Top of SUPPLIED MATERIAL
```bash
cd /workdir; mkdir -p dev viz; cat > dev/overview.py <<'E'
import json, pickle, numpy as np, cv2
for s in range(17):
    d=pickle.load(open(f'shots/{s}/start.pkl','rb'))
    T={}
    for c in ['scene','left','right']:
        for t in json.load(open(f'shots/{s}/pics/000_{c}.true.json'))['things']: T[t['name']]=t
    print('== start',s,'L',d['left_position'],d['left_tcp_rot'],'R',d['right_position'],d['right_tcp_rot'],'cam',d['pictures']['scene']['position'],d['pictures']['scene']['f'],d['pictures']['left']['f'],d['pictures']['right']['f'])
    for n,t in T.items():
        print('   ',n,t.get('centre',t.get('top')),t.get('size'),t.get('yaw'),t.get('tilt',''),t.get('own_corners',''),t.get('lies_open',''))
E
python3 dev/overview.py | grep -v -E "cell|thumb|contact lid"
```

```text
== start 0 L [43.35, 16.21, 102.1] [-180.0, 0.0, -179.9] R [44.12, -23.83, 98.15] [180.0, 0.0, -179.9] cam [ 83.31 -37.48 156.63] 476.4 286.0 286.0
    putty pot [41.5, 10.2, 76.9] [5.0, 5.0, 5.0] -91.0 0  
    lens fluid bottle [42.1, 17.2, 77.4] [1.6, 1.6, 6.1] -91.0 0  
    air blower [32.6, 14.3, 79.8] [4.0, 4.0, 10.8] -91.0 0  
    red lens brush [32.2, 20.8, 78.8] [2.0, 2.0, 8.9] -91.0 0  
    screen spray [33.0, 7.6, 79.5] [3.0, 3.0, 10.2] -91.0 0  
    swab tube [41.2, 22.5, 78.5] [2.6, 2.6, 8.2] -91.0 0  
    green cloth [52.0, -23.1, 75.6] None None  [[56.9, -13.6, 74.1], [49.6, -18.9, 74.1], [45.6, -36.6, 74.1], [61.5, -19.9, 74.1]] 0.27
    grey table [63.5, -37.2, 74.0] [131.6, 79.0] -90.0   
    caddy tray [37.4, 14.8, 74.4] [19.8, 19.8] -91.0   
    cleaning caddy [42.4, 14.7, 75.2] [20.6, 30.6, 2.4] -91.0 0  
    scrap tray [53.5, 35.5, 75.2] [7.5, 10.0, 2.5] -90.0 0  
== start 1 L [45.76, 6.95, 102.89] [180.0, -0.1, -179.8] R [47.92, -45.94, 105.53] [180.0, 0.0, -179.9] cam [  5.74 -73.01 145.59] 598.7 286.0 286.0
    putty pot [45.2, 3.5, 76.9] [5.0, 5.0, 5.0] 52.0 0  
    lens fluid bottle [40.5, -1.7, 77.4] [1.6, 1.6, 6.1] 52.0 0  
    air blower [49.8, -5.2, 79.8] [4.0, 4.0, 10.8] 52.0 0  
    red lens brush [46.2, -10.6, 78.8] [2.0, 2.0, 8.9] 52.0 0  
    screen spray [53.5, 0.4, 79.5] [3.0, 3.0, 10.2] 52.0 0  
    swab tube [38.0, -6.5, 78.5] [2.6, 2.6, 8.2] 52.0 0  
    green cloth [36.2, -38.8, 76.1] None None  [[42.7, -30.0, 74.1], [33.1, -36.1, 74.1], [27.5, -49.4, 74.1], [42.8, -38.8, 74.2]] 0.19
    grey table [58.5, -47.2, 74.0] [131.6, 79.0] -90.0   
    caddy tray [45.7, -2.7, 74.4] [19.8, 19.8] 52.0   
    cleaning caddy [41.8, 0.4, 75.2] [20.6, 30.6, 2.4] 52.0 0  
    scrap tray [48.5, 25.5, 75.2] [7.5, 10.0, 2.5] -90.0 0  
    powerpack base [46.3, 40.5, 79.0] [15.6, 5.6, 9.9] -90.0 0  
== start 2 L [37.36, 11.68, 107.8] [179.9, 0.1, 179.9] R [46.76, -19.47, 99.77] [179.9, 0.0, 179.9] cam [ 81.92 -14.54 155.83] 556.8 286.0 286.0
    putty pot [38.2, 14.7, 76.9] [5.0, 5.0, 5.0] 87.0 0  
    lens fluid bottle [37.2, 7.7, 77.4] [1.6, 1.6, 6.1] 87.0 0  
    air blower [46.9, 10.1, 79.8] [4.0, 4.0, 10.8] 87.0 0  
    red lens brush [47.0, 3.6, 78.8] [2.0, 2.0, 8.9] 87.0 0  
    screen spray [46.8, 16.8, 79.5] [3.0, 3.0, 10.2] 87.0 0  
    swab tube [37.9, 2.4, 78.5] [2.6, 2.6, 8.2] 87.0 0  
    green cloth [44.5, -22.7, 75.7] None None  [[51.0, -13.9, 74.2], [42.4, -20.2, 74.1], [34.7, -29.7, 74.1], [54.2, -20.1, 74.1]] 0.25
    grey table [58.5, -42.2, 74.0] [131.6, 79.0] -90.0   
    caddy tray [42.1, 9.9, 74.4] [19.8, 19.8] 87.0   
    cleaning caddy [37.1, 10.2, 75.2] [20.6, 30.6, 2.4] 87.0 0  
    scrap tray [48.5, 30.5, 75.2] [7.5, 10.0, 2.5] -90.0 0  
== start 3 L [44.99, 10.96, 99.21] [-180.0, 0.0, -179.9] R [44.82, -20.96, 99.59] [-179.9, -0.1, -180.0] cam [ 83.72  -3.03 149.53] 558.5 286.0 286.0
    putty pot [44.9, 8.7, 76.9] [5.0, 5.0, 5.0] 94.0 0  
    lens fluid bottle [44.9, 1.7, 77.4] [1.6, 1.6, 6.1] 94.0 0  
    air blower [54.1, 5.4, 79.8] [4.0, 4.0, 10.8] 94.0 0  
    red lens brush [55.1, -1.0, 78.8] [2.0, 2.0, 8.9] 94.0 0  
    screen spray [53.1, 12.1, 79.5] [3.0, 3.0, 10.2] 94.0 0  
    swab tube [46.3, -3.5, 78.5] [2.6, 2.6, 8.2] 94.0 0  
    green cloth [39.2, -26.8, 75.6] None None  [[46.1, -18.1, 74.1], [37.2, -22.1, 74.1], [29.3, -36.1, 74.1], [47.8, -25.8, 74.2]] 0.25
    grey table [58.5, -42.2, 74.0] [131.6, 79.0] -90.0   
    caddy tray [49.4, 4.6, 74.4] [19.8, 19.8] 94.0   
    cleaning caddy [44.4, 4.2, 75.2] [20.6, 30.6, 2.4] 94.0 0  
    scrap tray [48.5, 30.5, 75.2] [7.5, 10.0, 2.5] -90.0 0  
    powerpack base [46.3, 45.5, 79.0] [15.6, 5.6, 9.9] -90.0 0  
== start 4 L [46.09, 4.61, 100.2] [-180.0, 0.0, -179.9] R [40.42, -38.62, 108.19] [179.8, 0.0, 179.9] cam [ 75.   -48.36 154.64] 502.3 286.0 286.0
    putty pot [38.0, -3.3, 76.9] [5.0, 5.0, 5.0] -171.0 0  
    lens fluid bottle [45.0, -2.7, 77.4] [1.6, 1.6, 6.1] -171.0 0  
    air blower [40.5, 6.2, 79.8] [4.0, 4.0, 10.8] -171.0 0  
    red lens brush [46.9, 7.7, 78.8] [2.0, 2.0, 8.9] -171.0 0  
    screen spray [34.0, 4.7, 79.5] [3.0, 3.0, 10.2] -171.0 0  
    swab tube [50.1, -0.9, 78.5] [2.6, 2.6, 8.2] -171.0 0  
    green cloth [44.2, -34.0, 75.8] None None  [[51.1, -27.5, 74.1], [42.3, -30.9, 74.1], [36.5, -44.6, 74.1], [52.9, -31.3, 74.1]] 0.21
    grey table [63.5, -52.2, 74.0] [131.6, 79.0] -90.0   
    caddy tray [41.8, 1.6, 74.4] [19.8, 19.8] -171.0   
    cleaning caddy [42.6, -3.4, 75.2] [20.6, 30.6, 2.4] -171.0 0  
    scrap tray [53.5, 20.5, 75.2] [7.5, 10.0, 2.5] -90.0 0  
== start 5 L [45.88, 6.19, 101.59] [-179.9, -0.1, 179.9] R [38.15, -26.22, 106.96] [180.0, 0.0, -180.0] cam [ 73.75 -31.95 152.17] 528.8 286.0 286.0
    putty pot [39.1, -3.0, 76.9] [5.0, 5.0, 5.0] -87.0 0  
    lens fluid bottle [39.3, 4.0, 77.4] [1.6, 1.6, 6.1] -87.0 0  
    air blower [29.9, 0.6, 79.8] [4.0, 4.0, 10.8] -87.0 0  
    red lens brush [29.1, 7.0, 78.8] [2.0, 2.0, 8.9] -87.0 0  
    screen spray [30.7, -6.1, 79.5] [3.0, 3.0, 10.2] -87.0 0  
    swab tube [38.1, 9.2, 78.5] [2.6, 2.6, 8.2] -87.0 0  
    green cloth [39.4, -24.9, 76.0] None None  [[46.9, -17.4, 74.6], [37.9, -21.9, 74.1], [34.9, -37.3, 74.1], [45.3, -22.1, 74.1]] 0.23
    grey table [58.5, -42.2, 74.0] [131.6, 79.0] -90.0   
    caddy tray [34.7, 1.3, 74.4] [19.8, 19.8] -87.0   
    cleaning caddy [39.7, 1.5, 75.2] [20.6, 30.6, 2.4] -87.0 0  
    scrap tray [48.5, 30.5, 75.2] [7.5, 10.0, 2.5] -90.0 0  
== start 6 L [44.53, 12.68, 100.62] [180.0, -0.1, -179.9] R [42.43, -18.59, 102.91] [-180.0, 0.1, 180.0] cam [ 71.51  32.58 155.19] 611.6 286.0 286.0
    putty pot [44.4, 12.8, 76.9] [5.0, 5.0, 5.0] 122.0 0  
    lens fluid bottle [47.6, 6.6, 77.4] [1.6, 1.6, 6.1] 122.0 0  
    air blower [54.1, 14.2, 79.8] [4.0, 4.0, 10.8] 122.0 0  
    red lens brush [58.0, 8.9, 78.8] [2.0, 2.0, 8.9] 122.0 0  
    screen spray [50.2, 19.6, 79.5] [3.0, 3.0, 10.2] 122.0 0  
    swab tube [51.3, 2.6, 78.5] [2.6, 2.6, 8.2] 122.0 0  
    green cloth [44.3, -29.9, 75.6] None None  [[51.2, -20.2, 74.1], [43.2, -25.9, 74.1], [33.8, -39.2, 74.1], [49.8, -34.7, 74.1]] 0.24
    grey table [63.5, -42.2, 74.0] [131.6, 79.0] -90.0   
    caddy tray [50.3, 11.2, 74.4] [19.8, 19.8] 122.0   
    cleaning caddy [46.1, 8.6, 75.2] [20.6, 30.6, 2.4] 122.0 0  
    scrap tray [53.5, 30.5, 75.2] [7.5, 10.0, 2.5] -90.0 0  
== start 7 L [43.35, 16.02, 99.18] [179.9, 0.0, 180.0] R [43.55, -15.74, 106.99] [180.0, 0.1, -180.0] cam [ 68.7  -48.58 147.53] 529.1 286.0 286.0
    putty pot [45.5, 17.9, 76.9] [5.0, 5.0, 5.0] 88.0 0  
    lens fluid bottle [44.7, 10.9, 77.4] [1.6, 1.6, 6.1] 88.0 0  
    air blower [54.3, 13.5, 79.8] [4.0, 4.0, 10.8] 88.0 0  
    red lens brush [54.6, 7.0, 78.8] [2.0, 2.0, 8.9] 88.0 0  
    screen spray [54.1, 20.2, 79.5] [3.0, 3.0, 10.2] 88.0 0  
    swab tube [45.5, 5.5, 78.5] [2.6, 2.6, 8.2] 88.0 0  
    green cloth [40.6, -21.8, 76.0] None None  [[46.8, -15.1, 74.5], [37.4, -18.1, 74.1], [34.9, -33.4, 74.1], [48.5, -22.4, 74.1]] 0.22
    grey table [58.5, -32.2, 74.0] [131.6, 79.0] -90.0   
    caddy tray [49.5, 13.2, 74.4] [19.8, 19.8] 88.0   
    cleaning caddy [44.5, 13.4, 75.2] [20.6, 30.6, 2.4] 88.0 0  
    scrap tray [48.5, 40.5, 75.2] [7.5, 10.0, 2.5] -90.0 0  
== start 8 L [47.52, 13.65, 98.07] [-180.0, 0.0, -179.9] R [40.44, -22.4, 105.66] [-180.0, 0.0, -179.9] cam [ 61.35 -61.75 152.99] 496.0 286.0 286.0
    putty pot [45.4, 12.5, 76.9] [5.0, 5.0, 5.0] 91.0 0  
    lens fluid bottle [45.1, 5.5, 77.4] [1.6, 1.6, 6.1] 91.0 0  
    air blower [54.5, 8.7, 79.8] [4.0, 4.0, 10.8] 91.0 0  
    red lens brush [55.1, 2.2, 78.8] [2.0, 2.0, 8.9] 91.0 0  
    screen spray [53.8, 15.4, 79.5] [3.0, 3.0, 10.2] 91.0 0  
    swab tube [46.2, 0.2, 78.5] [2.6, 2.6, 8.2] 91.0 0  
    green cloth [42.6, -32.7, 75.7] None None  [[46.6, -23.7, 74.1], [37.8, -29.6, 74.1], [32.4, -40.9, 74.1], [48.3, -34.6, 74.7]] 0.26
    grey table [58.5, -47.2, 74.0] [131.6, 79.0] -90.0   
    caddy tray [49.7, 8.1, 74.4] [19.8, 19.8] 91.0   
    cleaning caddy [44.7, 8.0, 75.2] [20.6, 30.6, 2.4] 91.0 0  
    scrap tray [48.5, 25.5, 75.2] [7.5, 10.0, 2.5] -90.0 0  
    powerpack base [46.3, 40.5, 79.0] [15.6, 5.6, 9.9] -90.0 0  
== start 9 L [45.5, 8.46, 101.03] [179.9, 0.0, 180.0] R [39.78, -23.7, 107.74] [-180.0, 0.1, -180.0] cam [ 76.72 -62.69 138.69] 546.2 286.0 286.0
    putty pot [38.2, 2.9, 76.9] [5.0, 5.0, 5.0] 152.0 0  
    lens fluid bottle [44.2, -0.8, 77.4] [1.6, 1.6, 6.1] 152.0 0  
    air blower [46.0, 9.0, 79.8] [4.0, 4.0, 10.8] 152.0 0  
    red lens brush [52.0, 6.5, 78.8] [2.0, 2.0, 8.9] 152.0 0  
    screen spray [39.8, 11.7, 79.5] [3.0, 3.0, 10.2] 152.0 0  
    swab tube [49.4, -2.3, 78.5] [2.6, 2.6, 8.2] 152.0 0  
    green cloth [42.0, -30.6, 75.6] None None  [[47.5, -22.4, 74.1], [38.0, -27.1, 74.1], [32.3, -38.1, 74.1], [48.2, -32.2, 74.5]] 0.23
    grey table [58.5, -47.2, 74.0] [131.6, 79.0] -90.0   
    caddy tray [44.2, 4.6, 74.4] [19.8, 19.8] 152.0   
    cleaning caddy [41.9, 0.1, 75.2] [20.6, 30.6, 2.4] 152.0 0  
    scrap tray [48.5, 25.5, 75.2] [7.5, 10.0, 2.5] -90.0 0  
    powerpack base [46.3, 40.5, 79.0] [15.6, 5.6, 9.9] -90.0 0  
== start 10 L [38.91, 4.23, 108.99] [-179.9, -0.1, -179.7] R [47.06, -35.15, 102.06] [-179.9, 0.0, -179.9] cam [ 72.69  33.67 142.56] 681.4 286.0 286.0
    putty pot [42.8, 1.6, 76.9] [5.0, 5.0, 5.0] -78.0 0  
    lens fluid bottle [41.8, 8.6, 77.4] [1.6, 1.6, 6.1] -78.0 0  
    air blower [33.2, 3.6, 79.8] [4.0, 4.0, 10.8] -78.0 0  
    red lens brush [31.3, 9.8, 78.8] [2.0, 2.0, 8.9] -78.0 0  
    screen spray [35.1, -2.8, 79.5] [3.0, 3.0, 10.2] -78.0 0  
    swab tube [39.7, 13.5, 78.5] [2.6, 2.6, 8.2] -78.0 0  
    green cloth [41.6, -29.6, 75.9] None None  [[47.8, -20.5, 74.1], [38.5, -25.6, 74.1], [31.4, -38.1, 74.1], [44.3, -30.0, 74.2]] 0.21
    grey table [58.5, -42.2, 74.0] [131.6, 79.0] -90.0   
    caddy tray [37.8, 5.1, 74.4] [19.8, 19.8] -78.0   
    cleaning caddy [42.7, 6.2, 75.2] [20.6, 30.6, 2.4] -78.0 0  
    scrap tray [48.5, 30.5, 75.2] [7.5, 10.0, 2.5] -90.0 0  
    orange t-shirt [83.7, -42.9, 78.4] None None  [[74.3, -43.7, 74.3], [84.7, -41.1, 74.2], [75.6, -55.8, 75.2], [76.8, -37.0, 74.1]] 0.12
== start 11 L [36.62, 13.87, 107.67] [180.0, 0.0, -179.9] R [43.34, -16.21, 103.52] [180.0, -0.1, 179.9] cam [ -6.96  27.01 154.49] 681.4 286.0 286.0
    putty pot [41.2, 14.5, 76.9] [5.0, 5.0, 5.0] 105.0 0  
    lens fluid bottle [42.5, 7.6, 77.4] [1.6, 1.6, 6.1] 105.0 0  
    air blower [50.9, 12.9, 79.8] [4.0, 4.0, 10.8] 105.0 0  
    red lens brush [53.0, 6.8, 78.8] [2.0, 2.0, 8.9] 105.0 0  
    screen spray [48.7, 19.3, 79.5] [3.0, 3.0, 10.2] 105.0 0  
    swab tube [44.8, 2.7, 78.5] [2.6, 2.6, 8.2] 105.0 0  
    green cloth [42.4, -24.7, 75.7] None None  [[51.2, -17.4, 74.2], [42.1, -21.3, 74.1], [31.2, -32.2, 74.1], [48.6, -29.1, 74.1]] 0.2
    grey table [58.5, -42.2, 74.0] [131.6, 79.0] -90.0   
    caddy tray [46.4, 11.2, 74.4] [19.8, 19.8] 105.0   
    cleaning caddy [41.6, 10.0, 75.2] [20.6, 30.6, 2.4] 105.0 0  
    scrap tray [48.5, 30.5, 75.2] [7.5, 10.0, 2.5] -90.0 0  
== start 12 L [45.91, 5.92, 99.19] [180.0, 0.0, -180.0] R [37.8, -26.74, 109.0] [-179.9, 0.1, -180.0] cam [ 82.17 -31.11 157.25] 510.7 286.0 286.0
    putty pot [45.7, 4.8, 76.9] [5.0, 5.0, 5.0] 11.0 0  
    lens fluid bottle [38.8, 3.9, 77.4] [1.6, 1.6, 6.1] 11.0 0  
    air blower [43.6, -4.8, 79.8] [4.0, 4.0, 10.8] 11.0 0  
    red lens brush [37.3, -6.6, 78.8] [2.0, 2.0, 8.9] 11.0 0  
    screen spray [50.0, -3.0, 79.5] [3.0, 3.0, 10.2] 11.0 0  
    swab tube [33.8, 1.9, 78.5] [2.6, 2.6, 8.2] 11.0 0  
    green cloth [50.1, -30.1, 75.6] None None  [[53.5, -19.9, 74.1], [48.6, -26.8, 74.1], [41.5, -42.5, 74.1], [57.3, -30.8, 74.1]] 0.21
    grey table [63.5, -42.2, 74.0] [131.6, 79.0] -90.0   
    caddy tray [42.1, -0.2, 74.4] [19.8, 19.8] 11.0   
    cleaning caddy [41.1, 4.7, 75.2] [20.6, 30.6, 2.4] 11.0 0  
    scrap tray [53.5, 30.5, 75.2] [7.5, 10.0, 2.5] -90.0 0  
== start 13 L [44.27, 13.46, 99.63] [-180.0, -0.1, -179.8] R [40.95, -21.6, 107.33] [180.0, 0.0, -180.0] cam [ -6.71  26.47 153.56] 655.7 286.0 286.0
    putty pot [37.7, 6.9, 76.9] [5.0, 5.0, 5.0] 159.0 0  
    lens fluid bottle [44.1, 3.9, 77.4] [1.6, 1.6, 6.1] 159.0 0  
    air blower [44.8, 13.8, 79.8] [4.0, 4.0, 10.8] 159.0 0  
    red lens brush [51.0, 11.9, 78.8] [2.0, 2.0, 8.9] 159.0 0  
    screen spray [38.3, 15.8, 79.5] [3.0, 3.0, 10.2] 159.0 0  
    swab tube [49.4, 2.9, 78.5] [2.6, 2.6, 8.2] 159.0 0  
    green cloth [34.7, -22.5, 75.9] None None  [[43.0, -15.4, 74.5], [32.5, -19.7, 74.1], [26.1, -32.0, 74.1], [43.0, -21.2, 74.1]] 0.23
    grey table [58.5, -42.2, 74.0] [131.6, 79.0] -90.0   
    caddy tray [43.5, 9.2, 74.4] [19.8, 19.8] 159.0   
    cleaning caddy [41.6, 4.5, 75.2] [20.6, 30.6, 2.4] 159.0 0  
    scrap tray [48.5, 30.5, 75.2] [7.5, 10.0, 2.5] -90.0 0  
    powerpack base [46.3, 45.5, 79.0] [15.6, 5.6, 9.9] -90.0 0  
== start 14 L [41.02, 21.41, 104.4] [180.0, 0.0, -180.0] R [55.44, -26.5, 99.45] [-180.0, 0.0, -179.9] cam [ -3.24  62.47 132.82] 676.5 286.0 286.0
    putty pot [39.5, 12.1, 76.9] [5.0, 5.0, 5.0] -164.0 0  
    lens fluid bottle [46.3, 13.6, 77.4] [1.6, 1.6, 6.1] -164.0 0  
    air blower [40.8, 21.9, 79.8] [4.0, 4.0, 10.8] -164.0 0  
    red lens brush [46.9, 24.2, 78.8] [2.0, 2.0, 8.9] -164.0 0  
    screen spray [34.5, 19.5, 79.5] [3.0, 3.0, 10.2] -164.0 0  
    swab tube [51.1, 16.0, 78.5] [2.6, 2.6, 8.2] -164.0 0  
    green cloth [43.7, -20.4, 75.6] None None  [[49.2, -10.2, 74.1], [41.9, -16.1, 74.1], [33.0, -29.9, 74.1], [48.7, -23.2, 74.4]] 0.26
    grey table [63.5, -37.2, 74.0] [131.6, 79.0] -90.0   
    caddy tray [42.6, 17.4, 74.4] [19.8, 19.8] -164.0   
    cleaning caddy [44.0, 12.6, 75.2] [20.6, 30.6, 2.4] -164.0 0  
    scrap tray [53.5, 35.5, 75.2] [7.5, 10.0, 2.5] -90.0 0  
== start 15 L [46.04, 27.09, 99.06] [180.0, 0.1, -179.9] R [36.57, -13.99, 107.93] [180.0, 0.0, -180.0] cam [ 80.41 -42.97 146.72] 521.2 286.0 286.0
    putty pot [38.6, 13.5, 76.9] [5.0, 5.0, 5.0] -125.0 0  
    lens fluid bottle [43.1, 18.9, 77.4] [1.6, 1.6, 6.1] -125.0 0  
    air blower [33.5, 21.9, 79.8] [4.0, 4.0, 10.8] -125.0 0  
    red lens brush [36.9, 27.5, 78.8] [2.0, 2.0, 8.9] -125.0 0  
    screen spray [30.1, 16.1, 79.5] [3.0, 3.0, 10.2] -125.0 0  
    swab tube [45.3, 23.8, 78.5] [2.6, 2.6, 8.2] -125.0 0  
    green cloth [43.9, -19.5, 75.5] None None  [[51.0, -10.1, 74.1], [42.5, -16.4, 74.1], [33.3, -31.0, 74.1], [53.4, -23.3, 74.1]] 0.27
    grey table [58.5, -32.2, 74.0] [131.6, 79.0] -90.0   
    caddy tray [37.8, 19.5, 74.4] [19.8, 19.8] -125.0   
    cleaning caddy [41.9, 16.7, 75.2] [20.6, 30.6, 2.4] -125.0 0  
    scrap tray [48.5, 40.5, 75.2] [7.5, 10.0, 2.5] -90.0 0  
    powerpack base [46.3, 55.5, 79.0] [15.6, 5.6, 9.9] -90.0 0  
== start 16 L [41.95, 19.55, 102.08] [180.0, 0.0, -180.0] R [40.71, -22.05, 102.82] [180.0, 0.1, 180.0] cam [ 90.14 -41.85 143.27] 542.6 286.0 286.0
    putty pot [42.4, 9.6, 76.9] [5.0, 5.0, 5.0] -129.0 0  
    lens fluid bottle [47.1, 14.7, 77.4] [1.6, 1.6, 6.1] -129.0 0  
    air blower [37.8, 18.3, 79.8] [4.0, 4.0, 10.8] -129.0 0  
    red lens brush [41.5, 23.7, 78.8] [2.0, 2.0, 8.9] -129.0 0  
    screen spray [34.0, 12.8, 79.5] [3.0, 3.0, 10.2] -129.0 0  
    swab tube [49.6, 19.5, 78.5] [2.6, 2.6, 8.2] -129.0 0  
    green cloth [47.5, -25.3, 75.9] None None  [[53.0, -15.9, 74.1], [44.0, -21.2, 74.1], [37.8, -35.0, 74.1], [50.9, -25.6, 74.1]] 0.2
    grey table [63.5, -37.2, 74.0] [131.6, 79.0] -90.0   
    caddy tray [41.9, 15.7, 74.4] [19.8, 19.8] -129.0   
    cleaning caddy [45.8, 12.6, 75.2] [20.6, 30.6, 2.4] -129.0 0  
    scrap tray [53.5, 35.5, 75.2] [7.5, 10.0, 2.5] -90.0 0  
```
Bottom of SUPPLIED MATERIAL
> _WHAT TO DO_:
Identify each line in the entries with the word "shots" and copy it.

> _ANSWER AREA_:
    d=pickle.load(open(f'shots/{s}/start.pkl','rb'))
        for t in json.load(open(f'shots/{s}/pics/000_{c}.true.json'))['things']: T[t['name']]=t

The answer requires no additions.